Este texto es un fragmento de

Historias de camisetas

Adrián Morales Gracia

Conforme los minutos de juego avanzaban, yo empezaba a sentir calor y más calor. En esa grada no cabía un alfiler y, junto a los botes, los cánticos y mis «compañeros de grada», la sensación térmica comenzaba a ascender ostensiblemente, así que no tardé en despojarme del chubasquero y remangarme la sudadera. Inmediatamente noté como las miradas se cernían sobre mí y, como era de esperar, no tardó en llegar la primera pregunta. Un señor de avanzada edad y con una gorra llena de infinidad de pins, situado justo detrás de mí, me preguntó por la procedencia de aquella extraña camiseta tan similar a la suya.
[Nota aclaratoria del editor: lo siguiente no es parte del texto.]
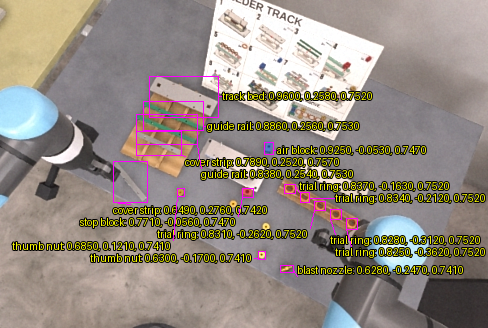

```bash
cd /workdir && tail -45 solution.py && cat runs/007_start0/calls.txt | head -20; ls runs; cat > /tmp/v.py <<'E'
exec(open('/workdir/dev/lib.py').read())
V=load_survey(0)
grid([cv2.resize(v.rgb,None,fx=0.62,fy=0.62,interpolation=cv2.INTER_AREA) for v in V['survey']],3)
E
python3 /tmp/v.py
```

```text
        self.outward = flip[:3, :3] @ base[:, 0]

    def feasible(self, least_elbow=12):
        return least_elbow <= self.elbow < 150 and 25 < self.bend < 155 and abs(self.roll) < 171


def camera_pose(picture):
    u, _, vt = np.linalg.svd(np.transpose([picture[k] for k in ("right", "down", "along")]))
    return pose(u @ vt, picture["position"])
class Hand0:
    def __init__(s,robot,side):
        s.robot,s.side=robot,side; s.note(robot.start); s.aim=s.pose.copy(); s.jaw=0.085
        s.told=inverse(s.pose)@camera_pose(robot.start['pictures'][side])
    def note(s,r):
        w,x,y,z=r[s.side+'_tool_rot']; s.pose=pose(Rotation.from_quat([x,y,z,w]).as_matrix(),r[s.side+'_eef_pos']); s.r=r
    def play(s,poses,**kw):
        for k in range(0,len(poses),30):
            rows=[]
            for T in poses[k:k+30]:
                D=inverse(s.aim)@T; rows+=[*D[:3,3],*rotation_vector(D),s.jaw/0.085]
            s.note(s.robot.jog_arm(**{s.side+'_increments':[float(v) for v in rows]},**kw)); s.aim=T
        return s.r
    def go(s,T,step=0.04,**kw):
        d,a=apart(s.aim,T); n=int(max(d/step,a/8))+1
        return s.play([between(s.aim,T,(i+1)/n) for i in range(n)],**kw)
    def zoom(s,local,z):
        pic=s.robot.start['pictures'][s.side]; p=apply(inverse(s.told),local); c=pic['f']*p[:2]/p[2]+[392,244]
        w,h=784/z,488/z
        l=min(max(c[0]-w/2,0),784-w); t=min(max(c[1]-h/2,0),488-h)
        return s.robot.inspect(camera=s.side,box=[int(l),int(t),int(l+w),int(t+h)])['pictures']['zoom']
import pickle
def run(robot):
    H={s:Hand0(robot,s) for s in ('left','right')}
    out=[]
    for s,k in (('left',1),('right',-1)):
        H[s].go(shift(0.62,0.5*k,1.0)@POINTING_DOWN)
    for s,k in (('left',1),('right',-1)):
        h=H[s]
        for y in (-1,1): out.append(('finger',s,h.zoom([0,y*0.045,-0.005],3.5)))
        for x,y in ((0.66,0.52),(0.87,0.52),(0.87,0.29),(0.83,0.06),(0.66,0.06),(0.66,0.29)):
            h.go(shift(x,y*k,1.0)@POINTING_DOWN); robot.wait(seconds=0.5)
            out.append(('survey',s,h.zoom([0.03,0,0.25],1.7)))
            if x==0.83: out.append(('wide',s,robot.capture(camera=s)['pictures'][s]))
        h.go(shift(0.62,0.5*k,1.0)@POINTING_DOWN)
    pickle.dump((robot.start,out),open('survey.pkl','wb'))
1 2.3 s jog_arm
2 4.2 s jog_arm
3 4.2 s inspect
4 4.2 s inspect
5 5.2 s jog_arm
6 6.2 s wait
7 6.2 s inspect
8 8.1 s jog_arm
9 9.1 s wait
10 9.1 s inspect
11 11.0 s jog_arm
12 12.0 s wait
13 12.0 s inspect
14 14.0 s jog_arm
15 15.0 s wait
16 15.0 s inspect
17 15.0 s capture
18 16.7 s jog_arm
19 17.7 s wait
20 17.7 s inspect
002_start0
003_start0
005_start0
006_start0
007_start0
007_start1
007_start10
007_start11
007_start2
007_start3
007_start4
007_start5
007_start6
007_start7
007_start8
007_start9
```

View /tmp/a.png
Mientras intentaba explicarle la historia como buenamente pude y supe, la grada rugió. ¡El Aachen había logrado marcar! No me percaté del tanto marcado por el delantero Sergiu Radu. Afortunadamente, los videomarcadores mostraban las repeticiones, algo poco o nada común en nuestro país. Con un escorzo a medio camino entre una tijera y una chilena, el futbolista rumano ponía las tablas en el marcador antes del descanso.

El anciano parecía bastante interesado por mi persona y en los quince minutos de pausa entre las dos partes no dejó de hablar conmigo bajo la atenta mirada de otros seguidores que identifiqué como familiares del señor. En la medida que mis vocablos alemanes me permitían interactuar con aquel peculiar anciano, siempre me refería al equipo como «el Aachen», como lo había hecho hasta entonces. Él, muy amablemente, me corrigió diciéndome que ellos no eran «el Aachen», sino «el Alemannia». Supongo que después se explayó nuevamente indicándome el porqué, pero yo capté tan solo palabras sueltas que no me permitieron siquiera montarme mi propia película, como había hecho otras veces.

El partido se reanudó y, ya mediada la segunda mitad, los visitantes volvieron a marcar. Unos minutos después, uno de nuestros jugadores consiguió igualar de nuevo el choque y llevó el éxtasis a la grada. Para entonces ya me veía como uno más entre la masa de aficionados, e incluso me sentía con la valentía de discutir decisiones arbitrales y me enfadaba notoriamente con cada ocasión errada. Lo celebré con una efusividad tremenda y entre tanta alegría me sentí muy sucio. Estaba cometiendo una infidelidad en toda regla a mi equipo de toda la vida y lo peor es que disfrutaba con ella. Pero en el momento en el que más traidor me sentía y, por otro lado, más euforia mostraba, alguien me tocó la espalda y me ofreció chocar la mano. Era aquel anciano, cuyo rostro inundaba una sonrisa. Fruto de la pasión del momento incluso le di un abrazo entusiasta con el cual casi le parto en dos. Sus compañeros o familiares en la grada también quisieron chocarme la mano. Supongo que les parecía gracioso que un extranjero estuviera junto a ellos y mostrara tanta pasión y fervor con los goles de su equipo.

El encuentro terminó con empate a dos y los jugadores saludaron a una hinchada que no paraba de cantar. El Alemannia llevaba dos victorias nada más, pero el ambiente que allí se respiraba bien se asemejaba al de una noche mágica de Copa de Europa. Mientras algunos aficionados abandonaban el estadio, yo me quedé en la grada. Miraba nostálgico el césped mientras un sentimiento de bonanza me recorría el cuerpo de arriba abajo. Estaba enamorado y no podía negarlo. Dos partidos pero, sobre todo, una afición, habían llenado mi corazón, nostálgico de no poder presenciar las mieles de mi equipo.